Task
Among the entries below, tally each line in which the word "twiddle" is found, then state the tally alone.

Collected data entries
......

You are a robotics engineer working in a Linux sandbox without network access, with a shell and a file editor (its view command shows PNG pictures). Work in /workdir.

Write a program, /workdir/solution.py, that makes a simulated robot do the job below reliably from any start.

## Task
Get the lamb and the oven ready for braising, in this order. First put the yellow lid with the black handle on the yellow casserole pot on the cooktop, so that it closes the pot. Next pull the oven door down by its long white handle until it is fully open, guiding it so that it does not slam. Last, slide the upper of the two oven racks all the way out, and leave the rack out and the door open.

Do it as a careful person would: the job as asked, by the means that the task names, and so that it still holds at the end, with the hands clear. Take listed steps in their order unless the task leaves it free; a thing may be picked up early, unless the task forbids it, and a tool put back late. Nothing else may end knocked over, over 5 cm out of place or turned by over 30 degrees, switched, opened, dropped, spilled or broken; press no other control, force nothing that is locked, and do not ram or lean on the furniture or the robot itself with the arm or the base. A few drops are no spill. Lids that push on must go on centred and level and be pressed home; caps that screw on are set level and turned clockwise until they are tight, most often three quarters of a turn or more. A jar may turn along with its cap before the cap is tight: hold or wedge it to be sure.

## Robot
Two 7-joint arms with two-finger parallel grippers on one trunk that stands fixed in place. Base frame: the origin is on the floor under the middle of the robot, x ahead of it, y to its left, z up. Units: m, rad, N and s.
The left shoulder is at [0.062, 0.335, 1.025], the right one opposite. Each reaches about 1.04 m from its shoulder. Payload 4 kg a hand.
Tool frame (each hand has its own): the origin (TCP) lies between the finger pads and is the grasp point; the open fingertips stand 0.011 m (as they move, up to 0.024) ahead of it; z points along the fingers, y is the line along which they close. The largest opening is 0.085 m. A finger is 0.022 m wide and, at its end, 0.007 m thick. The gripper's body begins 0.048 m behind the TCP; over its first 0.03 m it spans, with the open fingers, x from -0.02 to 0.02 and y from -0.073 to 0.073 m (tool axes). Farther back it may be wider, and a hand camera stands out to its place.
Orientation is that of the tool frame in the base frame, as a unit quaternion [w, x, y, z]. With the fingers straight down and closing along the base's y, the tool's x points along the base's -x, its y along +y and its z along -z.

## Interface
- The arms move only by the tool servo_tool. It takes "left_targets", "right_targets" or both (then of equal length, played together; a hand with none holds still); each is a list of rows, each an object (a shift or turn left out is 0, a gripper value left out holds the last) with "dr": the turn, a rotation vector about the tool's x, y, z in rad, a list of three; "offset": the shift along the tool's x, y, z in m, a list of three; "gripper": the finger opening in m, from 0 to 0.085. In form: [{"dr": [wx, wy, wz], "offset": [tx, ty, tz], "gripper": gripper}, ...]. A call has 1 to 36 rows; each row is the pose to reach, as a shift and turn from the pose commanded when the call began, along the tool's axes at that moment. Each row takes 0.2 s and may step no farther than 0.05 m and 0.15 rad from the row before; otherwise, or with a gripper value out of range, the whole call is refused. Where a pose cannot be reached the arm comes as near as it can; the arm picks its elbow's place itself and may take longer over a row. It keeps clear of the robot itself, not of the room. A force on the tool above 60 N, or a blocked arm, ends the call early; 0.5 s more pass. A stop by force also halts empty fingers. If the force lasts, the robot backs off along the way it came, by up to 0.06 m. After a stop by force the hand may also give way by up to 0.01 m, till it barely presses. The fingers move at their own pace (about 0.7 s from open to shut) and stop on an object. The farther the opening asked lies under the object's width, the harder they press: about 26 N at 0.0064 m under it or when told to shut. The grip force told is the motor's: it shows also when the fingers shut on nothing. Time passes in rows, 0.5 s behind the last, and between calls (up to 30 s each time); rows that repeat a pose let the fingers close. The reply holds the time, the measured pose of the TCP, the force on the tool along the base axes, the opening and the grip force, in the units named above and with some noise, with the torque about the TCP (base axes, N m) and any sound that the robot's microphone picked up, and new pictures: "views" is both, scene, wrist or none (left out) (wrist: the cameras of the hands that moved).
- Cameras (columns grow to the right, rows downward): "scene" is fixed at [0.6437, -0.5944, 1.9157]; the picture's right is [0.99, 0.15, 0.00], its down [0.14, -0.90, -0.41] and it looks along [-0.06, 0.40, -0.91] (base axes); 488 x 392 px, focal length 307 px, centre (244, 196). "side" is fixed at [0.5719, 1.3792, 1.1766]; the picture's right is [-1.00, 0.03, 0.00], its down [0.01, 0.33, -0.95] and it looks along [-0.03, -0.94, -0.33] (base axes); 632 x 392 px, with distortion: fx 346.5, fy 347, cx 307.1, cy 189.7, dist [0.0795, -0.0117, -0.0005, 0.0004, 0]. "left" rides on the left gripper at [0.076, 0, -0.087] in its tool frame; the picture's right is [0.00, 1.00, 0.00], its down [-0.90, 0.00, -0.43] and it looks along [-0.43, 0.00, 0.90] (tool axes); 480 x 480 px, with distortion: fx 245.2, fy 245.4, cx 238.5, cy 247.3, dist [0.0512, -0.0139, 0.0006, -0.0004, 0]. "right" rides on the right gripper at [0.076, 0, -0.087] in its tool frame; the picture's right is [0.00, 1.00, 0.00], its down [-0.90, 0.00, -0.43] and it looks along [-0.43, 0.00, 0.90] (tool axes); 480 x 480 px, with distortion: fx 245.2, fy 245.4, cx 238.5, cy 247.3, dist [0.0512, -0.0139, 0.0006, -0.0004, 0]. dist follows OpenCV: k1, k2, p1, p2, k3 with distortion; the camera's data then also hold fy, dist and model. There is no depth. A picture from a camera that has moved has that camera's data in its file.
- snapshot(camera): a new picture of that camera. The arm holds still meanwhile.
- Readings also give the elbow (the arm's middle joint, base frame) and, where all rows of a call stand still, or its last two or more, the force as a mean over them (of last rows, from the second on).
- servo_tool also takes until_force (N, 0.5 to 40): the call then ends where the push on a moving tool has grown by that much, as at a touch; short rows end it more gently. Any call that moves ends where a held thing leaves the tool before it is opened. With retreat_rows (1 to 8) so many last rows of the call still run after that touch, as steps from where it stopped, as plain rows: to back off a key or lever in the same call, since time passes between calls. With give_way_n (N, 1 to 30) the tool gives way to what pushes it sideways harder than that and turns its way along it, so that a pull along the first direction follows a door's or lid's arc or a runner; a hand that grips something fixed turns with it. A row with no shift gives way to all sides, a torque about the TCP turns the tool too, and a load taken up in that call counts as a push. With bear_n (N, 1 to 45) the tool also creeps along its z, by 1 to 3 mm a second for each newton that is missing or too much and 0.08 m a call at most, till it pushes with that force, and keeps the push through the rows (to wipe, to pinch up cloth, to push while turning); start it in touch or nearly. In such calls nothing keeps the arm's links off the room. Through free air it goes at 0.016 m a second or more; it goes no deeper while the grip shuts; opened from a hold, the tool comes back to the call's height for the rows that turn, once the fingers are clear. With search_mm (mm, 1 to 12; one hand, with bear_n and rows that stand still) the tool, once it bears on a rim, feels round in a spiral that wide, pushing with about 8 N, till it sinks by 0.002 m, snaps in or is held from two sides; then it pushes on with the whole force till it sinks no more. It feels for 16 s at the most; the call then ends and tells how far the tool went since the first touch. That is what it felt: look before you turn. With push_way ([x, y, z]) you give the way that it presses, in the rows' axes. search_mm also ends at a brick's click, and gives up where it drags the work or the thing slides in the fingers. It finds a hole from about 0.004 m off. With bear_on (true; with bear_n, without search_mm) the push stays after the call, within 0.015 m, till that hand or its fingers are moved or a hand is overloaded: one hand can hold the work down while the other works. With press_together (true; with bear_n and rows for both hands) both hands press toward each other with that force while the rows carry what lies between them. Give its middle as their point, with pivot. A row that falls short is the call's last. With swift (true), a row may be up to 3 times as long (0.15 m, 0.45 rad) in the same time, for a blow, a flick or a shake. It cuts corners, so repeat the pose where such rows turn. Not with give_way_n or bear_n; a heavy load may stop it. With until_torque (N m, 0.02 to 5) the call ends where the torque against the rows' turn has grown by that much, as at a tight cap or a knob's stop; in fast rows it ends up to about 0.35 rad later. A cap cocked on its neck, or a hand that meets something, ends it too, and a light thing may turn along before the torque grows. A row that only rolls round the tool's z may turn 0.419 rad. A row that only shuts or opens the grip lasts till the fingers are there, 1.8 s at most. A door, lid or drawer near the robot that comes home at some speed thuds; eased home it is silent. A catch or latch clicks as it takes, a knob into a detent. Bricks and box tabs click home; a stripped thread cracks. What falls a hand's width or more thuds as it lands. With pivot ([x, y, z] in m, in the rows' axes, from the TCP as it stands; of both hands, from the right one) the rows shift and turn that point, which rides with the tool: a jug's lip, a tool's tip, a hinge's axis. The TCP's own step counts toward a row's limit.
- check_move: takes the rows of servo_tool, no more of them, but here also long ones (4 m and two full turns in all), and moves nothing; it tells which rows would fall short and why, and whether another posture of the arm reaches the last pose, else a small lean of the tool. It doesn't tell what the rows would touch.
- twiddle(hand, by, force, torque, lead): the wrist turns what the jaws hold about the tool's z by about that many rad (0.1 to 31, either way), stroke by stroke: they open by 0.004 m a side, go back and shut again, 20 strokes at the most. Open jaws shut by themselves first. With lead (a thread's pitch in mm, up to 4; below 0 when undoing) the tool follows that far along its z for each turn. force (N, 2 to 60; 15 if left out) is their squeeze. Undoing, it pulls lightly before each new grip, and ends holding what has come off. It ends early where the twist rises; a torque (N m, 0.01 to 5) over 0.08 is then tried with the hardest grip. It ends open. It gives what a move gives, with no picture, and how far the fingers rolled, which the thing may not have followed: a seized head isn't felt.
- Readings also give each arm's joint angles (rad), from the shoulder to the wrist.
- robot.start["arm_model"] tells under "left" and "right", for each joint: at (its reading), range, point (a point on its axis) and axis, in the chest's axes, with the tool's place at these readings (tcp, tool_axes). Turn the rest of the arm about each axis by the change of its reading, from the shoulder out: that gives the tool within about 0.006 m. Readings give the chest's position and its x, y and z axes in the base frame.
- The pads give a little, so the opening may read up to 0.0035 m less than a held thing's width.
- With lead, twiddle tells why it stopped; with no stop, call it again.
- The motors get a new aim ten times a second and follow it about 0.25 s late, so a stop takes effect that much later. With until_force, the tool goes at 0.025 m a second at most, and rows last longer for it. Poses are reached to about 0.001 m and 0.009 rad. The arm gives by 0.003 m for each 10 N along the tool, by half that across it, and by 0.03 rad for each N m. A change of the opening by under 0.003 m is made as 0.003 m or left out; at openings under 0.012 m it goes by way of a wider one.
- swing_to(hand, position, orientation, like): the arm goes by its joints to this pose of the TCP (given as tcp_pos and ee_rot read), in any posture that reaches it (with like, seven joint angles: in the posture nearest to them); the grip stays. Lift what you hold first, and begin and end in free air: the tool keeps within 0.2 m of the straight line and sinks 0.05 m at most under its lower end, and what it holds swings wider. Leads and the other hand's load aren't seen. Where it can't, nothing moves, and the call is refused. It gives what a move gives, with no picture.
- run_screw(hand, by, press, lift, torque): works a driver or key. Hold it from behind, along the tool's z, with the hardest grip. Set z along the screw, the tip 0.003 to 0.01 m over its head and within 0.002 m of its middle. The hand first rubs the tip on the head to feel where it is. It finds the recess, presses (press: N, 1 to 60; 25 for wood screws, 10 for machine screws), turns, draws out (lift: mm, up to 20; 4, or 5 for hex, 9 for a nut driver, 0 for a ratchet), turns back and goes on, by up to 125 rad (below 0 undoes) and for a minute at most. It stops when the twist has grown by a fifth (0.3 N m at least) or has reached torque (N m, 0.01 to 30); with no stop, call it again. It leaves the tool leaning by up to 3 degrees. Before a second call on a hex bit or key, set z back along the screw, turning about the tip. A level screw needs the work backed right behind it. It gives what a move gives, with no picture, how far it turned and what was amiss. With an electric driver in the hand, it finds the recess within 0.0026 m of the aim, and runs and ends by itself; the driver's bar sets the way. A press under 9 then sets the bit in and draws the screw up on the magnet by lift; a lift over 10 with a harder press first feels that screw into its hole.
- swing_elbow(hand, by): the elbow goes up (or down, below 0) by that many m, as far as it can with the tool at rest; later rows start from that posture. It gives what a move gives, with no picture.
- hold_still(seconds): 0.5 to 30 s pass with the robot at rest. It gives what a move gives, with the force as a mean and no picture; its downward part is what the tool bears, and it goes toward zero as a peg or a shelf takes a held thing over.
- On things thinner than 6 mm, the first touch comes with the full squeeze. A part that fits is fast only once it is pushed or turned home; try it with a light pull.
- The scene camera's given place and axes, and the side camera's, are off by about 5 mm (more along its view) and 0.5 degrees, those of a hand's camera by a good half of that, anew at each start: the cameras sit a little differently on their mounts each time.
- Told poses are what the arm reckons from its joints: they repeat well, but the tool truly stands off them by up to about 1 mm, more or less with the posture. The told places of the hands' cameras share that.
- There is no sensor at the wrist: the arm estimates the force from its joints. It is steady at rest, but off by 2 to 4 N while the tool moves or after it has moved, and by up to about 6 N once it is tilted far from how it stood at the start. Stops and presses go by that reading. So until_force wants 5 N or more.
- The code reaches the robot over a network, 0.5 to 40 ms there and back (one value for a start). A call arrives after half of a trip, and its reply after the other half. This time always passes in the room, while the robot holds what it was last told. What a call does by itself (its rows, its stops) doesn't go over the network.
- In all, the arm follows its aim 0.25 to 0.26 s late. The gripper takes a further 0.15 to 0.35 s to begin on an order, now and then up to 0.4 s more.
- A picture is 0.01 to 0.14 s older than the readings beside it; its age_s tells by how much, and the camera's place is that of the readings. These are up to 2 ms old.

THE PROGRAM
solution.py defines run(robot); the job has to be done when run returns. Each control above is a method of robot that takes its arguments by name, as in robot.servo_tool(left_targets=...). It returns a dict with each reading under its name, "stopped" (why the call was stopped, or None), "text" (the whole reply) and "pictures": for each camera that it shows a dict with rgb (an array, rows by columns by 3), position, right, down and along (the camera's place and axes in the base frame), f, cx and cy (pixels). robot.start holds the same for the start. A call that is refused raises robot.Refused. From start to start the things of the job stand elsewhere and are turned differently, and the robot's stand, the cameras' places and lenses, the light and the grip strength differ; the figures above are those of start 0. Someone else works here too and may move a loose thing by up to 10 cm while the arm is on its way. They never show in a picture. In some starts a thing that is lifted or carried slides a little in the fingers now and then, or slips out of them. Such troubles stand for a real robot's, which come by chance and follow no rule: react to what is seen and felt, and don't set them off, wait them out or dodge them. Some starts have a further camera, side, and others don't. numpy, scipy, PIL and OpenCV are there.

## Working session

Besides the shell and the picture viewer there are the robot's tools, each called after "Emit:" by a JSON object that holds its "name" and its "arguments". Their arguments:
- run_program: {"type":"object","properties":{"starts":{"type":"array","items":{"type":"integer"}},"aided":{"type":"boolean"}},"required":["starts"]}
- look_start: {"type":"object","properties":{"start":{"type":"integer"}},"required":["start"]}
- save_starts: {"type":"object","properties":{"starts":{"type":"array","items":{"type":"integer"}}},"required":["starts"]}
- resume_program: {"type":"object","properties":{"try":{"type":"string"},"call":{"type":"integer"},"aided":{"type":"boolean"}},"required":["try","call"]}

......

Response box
2